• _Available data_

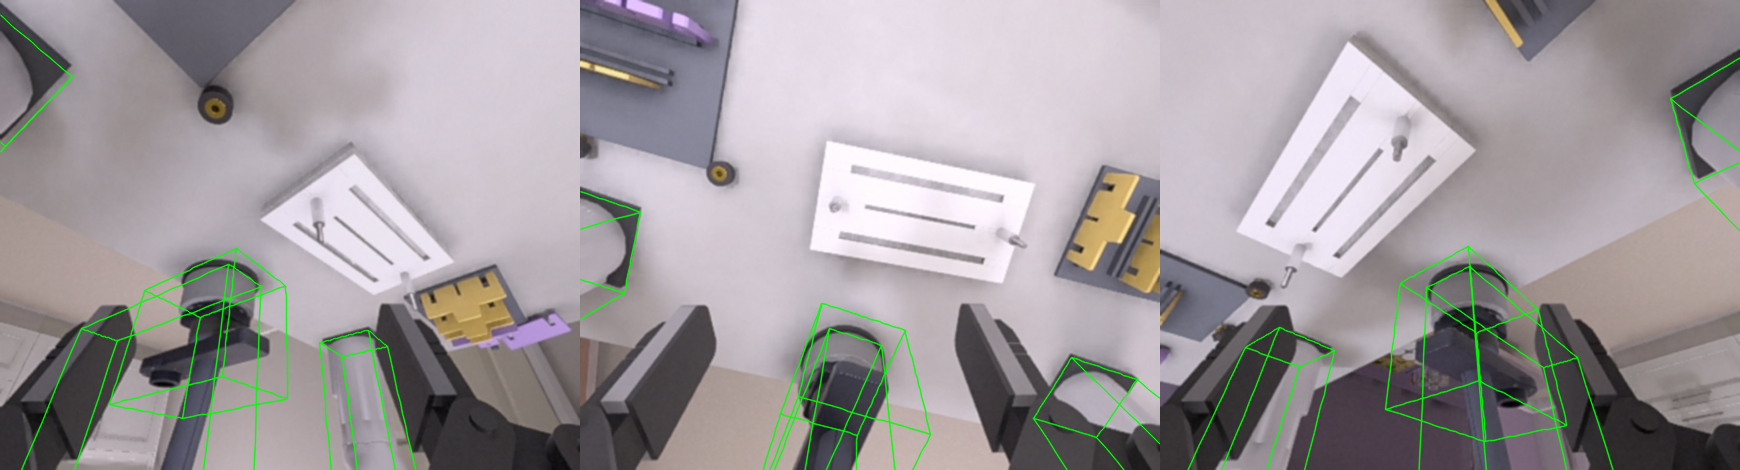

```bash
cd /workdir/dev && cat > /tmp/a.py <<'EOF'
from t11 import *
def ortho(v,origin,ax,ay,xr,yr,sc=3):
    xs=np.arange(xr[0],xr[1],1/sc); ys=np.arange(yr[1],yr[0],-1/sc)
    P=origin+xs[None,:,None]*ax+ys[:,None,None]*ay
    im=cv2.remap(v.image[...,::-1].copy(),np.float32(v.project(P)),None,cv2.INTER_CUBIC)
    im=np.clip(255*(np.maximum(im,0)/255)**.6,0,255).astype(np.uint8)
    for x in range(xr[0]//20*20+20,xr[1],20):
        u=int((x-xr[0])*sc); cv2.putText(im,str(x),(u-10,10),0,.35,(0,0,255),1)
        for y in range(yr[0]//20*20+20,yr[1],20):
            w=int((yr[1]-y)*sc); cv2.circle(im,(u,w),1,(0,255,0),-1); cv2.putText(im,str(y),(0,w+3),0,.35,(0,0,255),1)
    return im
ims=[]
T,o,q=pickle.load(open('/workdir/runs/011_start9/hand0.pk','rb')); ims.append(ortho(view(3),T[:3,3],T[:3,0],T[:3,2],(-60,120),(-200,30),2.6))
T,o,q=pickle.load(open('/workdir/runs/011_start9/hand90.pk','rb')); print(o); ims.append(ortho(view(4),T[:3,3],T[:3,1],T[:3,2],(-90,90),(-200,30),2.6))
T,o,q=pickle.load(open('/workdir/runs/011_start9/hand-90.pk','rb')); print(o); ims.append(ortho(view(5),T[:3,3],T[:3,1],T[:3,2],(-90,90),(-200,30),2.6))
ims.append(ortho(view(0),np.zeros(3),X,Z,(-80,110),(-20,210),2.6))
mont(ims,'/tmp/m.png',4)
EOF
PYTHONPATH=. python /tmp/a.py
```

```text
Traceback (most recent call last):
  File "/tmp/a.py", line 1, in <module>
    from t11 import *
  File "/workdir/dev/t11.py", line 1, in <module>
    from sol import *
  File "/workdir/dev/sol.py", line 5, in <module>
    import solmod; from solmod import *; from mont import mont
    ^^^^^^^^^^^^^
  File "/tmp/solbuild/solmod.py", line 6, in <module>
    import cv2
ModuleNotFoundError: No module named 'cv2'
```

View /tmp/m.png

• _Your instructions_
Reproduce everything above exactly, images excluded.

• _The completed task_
```bash
cd /workdir/dev && cat > /tmp/a.py <<'EOF'
from t11 import *
def ortho(v,origin,ax,ay,xr,yr,sc=3):
    xs=np.arange(xr[0],xr[1],1/sc); ys=np.arange(yr[1],yr[0],-1/sc)
    P=origin+xs[None,:,None]*ax+ys[:,None,None]*ay
    im=cv2.remap(v.image[...,::-1].copy(),np.float32(v.project(P)),None,cv2.INTER_CUBIC)
    im=np.clip(255*(np.maximum(im,0)/255)**.6,0,255).astype(np.uint8)
    for x in range(xr[0]//20*20+20,xr[1],20):
        u=int((x-xr[0])*sc); cv2.putText(im,str(x),(u-10,10),0,.35,(0,0,255),1)
        for y in range(yr[0]//20*20+20,yr[1],20):
            w=int((yr[1]-y)*sc); cv2.circle(im,(u,w),1,(0,255,0),-1); cv2.putText(im,str(y),(0,w+3),0,.35,(0,0,255),1)
    return im
ims=[]
T,o,q=pickle.load(open('/workdir/runs/011_start9/hand0.pk','rb')); ims.append(ortho(view(3),T[:3,3],T[:3,0],T[:3,2],(-60,120),(-200,30),2.6))
T,o,q=pickle.load(open('/workdir/runs/011_start9/hand90.pk','rb')); print(o); ims.append(ortho(view(4),T[:3,3],T[:3,1],T[:3,2],(-90,90),(-200,30),2.6))
T,o,q=pickle.load(open('/workdir/runs/011_start9/hand-90.pk','rb')); print(o); ims.append(ortho(view(5),T[:3,3],T[:3,1],T[:3,2],(-90,90),(-200,30),2.6))
ims.append(ortho(view(0),np.zeros(3),X,Z,(-80,110),(-20,210),2.6))
mont(ims,'/tmp/m.png',4)
EOF
PYTHONPATH=. python /tmp/a.py
```

```text
Traceback (most recent call last):
  File "/tmp/a.py", line 1, in <module>
    from t11 import *
  File "/workdir/dev/t11.py", line 1, in <module>
    from sol import *
  File "/workdir/dev/sol.py", line 5, in <module>
    import solmod; from solmod import *; from mont import mont
    ^^^^^^^^^^^^^
  File "/tmp/solbuild/solmod.py", line 6, in <module>
    import cv2
ModuleNotFoundError: No module named 'cv2'
```

View /tmp/m.png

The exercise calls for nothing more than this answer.